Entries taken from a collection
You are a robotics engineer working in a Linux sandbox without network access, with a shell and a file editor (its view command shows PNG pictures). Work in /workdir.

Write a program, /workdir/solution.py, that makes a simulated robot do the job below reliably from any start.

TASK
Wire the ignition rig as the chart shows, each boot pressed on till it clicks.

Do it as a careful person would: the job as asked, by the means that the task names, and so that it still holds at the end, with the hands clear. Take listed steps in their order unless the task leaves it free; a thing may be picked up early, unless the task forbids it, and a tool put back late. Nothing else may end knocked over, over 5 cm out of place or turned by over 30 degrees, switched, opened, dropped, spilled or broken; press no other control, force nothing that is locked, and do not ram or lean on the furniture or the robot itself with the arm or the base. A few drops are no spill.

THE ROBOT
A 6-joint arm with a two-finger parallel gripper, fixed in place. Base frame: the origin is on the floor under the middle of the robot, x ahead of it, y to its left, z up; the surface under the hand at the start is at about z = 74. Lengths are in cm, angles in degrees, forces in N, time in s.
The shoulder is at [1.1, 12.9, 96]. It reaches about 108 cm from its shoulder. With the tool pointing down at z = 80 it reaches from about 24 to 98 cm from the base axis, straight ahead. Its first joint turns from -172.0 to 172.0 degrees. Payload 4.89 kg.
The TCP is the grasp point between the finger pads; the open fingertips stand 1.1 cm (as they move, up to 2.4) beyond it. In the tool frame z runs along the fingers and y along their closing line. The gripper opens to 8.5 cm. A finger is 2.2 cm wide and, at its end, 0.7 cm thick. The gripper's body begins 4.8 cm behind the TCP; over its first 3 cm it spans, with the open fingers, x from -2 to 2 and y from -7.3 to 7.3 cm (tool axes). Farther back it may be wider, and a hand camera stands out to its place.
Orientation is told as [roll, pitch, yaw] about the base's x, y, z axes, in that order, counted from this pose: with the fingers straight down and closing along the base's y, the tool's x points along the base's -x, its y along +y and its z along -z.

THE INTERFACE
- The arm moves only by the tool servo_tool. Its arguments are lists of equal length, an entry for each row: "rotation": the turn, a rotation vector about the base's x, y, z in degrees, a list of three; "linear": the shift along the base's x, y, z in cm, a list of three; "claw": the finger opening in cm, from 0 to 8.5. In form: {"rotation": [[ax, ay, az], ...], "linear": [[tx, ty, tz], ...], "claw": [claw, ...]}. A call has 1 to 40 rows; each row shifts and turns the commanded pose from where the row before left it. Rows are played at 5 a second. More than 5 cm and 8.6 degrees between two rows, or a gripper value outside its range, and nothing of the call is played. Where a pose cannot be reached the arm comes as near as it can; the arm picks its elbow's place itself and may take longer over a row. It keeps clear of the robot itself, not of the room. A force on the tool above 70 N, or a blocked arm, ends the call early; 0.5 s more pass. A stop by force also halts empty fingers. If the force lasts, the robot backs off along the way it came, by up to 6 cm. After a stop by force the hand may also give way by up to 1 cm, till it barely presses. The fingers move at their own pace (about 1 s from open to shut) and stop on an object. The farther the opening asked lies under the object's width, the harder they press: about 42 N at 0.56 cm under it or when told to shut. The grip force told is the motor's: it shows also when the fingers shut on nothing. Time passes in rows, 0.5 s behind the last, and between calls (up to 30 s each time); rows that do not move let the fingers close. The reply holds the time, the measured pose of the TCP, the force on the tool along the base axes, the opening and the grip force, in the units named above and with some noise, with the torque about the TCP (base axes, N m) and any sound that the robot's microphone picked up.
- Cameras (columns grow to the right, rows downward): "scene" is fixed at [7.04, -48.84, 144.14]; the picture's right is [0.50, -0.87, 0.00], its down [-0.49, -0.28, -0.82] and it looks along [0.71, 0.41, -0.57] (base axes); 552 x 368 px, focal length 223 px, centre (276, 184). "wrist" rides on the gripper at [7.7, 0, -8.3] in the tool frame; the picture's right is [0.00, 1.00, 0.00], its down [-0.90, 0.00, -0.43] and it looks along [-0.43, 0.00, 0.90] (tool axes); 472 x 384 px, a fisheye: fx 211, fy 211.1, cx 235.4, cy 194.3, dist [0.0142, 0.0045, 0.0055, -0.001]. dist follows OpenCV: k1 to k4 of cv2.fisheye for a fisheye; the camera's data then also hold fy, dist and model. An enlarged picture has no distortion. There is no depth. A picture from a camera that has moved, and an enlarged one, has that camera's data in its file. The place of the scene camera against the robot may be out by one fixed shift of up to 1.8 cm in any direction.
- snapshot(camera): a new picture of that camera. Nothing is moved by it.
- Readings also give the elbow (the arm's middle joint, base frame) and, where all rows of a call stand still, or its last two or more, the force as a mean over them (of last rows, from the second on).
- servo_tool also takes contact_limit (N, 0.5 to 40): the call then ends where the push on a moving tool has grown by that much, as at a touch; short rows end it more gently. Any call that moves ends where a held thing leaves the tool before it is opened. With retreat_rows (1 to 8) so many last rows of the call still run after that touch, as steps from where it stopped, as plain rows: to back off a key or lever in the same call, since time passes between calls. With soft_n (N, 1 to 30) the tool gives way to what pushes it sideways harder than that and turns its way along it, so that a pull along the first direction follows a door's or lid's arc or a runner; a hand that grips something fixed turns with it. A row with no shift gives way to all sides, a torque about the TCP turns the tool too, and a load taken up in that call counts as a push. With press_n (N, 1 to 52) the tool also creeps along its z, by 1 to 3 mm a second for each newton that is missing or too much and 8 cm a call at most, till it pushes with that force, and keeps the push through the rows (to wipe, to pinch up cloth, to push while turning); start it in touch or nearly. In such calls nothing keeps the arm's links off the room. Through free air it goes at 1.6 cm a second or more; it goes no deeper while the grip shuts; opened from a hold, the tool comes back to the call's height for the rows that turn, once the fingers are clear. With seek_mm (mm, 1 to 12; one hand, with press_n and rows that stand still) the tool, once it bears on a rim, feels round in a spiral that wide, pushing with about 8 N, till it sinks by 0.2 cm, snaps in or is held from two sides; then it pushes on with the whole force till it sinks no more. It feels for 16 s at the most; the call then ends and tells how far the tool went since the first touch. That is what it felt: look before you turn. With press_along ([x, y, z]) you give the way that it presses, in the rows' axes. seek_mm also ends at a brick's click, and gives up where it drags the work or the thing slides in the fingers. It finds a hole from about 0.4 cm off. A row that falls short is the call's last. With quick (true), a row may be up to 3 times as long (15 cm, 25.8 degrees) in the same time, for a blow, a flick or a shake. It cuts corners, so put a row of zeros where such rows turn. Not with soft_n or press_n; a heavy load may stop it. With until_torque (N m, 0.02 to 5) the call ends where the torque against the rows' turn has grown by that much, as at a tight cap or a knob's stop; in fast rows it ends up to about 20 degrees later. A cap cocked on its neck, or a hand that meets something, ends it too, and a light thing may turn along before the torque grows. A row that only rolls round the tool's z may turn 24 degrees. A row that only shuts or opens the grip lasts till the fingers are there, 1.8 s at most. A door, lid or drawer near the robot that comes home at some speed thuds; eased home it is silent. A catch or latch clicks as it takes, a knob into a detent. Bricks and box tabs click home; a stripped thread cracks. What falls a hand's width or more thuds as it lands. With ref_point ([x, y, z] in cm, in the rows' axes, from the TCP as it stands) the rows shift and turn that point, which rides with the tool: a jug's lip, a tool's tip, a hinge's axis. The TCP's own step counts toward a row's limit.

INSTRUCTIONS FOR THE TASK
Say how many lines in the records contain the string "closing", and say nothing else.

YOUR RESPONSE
2